Tanto è vero che non passa giorno senza una protesta dei disservizi, delle mancanze, della richiesta di supplenze, di titubanze sugli impegni di spesa per il sostegno, l’assistenza e soprattutto la ripresa successiva, si naviga a vista sperando che l’Europa esista e che ci assista, che illusione. Ecco perché scriviamo quale sarebbe il modello da invidiare, visto che il lockdown è partito in Cina, e da noi prima di essere applicato c’è voluto uno scontro con le regioni più colpite e l’appello più accorato della comunità scientifica, altrimenti saremmo rimasti agli aperitivi coi cinesi.

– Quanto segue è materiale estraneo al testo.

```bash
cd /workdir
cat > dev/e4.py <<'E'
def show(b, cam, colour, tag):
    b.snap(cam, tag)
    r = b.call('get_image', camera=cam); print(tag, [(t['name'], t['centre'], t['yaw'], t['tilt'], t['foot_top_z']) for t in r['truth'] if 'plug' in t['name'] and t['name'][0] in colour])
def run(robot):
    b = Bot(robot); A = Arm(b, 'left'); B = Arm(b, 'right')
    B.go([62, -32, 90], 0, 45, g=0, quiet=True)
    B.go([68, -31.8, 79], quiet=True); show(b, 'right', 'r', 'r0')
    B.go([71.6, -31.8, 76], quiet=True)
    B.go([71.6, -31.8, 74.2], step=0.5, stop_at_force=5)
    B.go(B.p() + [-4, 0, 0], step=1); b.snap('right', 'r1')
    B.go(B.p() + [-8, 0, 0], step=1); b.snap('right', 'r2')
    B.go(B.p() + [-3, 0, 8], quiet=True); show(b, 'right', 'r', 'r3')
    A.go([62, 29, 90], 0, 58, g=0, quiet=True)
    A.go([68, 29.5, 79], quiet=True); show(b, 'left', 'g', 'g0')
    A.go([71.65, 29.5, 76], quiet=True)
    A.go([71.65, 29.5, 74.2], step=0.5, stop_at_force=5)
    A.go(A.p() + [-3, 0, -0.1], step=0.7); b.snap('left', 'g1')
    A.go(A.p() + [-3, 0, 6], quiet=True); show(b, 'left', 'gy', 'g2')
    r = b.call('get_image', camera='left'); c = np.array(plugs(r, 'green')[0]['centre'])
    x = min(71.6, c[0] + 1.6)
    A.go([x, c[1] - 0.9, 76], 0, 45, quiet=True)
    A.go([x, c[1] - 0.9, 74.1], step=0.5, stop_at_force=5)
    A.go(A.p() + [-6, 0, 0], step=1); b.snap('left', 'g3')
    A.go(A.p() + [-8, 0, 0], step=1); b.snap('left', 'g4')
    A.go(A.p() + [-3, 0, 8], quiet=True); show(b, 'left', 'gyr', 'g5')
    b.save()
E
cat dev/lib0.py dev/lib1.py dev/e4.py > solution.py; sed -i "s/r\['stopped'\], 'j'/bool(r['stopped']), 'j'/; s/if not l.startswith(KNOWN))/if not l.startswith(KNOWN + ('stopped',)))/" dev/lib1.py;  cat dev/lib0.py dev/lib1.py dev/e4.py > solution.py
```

La realtà è che stiamo fronteggiando il dramma, che supereremo certamente, perché c’è stata una risposta eccezionale, dei medici, degli ospedali, degli operatori dei soccorsi civili, dei volontari, dei donatori, delle forze dell’ordine, dei territori e dei rappresentanti, dei cittadini. C’è stato un impegno smisurato a correre ai ripari da parte dei sanitari, di una catena di solidarietà italiana, l’unica che ci invidiano ovunque, perché gli italiani a parte quattro imbecilli che vanno colpiti per direttissima, hanno capito e reagito bene nonostante la confusione e l’impreparazione del governo e della pubblica amministrazione, altroché modello.
E allora se sbagliare è umano ora serve che l’esecutivo dia un segno positivo di reazione, interpretazione delle necessità, scavalcando ogni legge di cui si nutre la burocrazia, ogni vincolo assurdo dell’amministrazione, per dare subito a tutti il necessario e lo straordinario, in mezzi, risorse, strumenti e facilitazioni, liquidità, fiscalità, agevolazioni. Così come per decreto si sono sospese in una notte alcune libertà costituzionali, altrettanto bisogna sospendere quelle burocratiche, di carte, certificazioni, moduli e passaggi, rendendo disponibili gli aiuti a semplice domanda, anzi all’annuncio, visto che di annunci ne sentiamo a iosa. Per farcela il paese ha bisogno di tutto e subito, non per dosi, dal credito a costo zero, all’eliminazione di una parte delle tasse, al blocco istantaneo di mille adempimenti, insomma se da una parte si è tolta liberta da quell’altra bisogna aumentarla in modo esponenziale per favorire la ripresa.
Non c’è più tempo, questa è la sfida, aspettare gli eventi, l’Europa, il cambio di stagione, sarebbe imperdonabile, esiziale, se vogliamo davvero che non finisca male.